Conventionally, we believed managers should be able to "make" things happen to plan. So they tried, made a big noise when they did, and faked it when they didn't (because failure was unacceptable). Thinking in simpler, deterministic terms has always been an approximation, but one we got away with in a simpler, more stable world. Less so these days. In a given situation, the only way to know what is correct is to experiment, therefore we cannot assert superior knowledge except with hindsight. All human systems are "suck it and see": nobody knows. 

Conventionally, employees accepted that theatre was normal, pretending an unreal result. Coercion by bosses was normal: anger, punishment, overwork. Unethical pursuit of that you don't personally believe in was normal: want a job, suck it up. We don't buy that any more. 

We got away with coercion more often in the past because the more stable world allowed us to hold constraints in place to make people do what we needed. E.g. project management and it's emphasis on measurement over time. A VUCA* world changes too fast, so constraints fail. In a stable world, the approximation that work is simple, linear, constrained, predictable, was near enough. The error between theatre and reality was small over time. As the world goes faster, forced knowledge work is too slow and constrained. 

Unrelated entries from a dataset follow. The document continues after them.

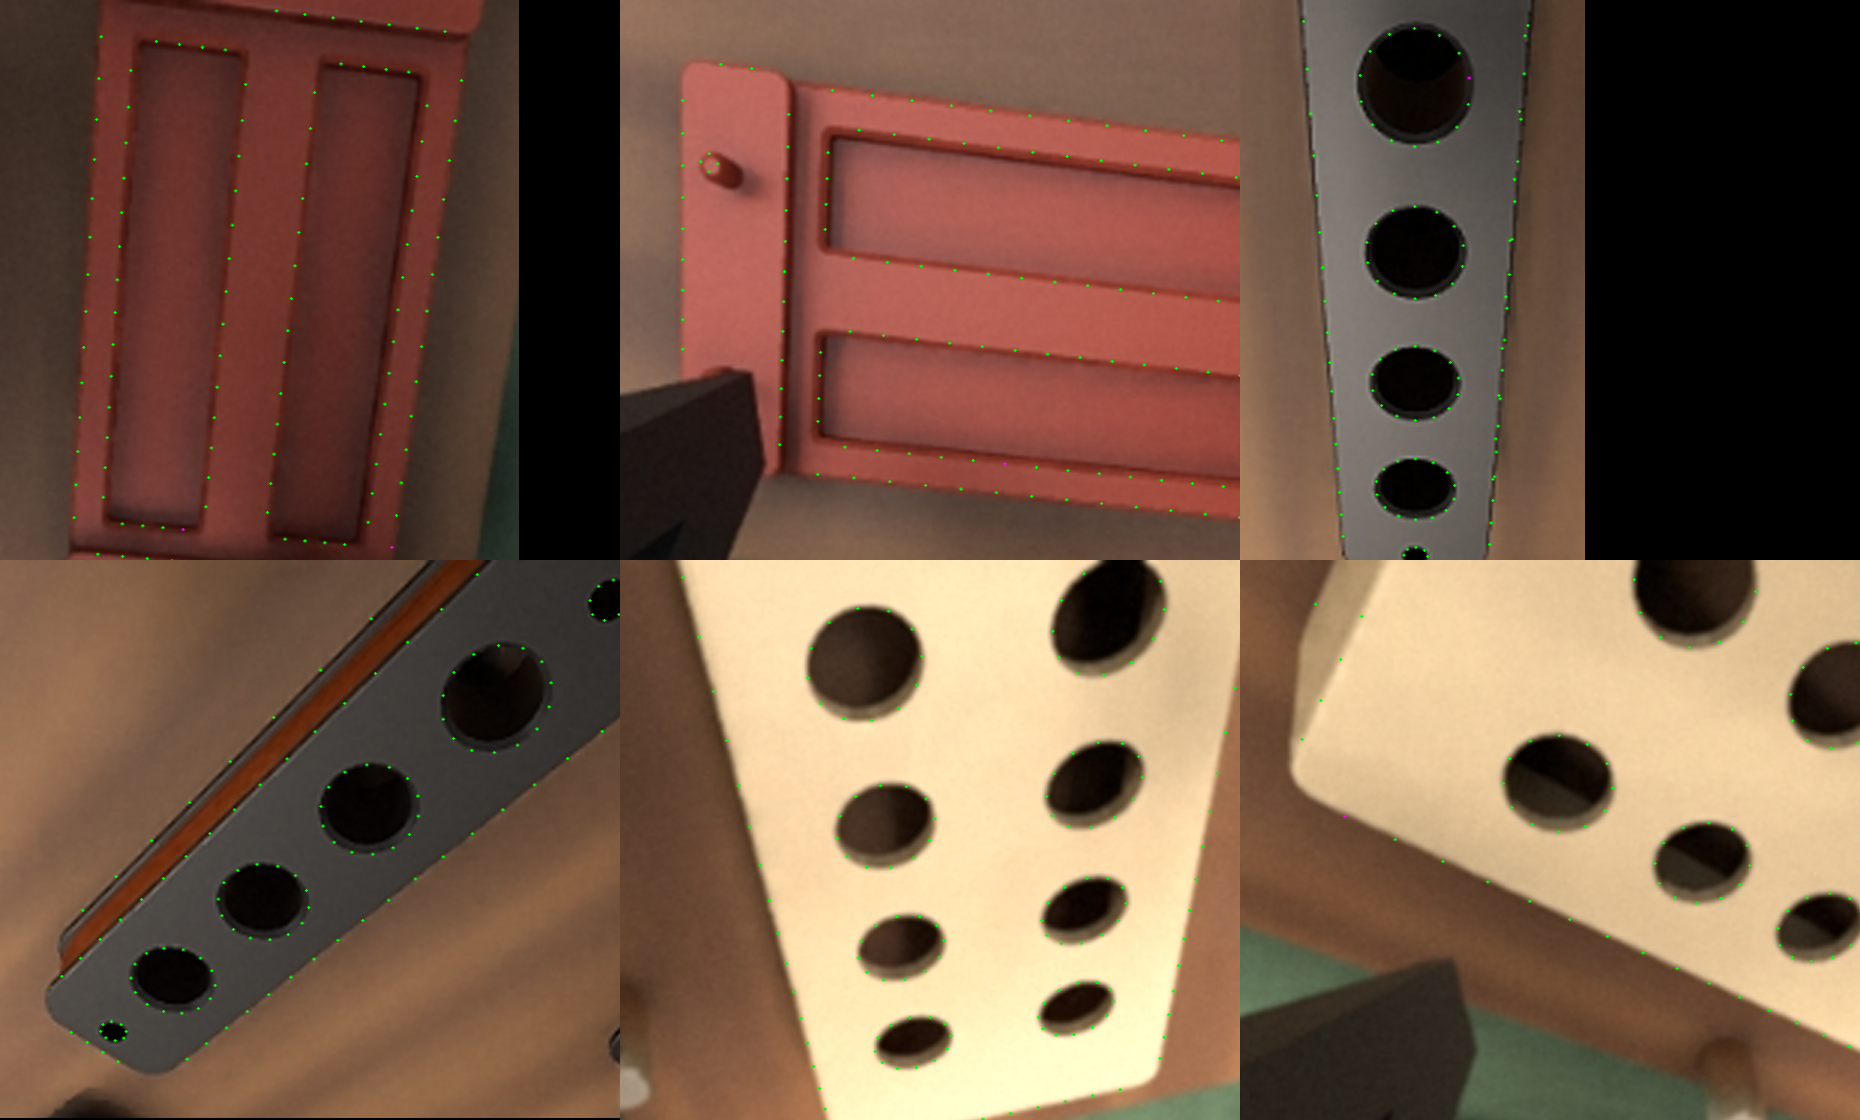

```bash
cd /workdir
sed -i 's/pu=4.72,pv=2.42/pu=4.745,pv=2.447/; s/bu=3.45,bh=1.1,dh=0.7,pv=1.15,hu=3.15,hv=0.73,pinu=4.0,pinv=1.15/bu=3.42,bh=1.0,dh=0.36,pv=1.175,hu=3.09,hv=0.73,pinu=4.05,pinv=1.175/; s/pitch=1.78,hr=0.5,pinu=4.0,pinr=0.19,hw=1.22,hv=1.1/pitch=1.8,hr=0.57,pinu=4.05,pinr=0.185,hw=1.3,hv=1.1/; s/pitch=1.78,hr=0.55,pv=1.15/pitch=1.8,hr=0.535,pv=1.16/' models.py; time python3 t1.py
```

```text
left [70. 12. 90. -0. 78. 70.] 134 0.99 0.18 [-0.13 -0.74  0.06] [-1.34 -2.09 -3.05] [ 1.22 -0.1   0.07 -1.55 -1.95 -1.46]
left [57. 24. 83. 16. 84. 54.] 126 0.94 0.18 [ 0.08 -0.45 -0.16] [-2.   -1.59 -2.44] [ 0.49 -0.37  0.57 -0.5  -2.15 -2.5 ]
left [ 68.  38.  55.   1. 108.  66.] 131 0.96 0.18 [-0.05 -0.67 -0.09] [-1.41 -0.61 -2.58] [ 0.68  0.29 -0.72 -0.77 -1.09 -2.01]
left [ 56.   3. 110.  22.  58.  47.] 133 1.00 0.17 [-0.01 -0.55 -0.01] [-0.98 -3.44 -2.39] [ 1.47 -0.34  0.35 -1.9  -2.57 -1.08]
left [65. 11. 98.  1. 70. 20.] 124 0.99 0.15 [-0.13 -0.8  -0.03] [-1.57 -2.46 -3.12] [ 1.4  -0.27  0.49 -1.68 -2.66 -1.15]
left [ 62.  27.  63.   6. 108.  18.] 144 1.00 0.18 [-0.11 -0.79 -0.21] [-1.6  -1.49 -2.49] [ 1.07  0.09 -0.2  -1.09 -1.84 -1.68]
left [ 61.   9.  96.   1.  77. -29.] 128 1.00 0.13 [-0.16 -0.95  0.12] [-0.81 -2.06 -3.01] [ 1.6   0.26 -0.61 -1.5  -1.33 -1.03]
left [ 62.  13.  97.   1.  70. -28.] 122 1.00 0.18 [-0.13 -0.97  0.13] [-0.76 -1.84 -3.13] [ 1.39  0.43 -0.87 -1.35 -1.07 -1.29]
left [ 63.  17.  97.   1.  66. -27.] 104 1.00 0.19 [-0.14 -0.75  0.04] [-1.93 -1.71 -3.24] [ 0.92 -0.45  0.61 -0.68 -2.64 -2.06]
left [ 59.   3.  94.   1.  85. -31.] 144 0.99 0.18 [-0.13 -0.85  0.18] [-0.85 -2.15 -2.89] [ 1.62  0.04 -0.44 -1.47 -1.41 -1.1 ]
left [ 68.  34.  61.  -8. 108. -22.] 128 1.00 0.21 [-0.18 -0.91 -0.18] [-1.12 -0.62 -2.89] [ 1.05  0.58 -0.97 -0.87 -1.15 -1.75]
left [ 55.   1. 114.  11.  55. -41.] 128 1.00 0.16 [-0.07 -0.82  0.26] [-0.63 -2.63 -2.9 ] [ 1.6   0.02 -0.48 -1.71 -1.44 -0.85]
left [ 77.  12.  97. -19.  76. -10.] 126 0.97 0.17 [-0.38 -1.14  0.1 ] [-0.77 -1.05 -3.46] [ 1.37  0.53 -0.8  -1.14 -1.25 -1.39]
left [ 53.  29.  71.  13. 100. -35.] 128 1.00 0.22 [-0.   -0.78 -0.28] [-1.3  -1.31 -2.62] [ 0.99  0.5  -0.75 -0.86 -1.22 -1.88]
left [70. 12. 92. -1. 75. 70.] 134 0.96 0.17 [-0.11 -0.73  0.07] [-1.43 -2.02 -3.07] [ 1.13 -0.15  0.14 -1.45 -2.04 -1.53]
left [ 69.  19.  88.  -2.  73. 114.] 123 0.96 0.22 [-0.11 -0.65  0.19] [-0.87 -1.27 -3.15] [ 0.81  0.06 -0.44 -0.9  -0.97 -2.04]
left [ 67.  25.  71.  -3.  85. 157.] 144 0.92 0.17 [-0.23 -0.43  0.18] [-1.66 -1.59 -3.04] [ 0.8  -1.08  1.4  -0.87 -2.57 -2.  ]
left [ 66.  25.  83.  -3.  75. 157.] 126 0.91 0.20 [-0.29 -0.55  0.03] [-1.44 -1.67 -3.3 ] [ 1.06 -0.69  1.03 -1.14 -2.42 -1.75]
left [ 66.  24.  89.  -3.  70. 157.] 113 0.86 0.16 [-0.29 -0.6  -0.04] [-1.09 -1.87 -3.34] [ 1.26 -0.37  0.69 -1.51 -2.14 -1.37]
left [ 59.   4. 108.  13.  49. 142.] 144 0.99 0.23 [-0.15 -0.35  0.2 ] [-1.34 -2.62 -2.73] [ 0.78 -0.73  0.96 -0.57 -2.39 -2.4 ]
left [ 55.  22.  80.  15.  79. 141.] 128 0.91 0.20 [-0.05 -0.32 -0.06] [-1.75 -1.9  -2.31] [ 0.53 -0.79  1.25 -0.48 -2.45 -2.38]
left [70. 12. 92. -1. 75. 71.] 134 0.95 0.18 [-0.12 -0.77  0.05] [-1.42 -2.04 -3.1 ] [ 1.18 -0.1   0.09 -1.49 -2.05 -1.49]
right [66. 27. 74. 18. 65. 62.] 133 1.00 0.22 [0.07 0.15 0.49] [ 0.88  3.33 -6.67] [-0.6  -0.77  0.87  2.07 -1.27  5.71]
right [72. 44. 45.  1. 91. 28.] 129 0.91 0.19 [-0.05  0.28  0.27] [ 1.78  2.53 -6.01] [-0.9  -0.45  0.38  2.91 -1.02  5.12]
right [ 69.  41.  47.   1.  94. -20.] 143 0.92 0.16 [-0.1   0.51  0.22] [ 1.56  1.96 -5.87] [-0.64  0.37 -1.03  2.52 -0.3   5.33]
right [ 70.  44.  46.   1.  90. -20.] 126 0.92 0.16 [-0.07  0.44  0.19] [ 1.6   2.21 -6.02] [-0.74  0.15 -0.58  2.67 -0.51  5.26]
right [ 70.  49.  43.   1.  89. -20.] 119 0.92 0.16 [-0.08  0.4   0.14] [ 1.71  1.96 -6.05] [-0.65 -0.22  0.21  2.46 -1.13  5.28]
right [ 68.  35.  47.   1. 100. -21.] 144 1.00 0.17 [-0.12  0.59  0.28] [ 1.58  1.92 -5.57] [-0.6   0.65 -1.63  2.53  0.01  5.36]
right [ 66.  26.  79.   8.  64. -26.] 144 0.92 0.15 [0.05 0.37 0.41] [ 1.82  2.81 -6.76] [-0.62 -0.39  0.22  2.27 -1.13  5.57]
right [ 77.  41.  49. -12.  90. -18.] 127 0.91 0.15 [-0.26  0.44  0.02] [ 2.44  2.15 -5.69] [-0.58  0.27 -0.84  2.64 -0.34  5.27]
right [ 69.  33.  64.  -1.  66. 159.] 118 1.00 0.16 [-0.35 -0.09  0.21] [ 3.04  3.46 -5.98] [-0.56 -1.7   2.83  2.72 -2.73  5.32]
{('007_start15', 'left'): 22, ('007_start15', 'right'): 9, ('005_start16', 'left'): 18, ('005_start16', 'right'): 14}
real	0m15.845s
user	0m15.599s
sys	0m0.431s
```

You can still force transactional workers to work: farming, labourers, pieceworkers, factory, clerical... If you can measure them you can force them and still get productivity. It don't work for knowledge workers. If they're unhappy, you get slow, low quality work. As the proportion of knowledge work is rising in the service economy and now the digital economy, bosses are (finally) waking up to the need to do what employees want and believe in, and to let it be fun. You have more success that way. 

Bezos still gets to sweat his transactional workers, and Musk can use bro culture as the shared vision to drive productivity with machismo, and Zuckerberg... I don't know how Zuck gets away with it, I'm guessing cognitive capture like a tobacco firm. We aren't all there yet. [Uncomfortable with the attitude, language, and views? Welcome to the new ways of thinking: honesty, integrity, ethics, transparency, diversity, enlightenment, and bringing our whole selves.]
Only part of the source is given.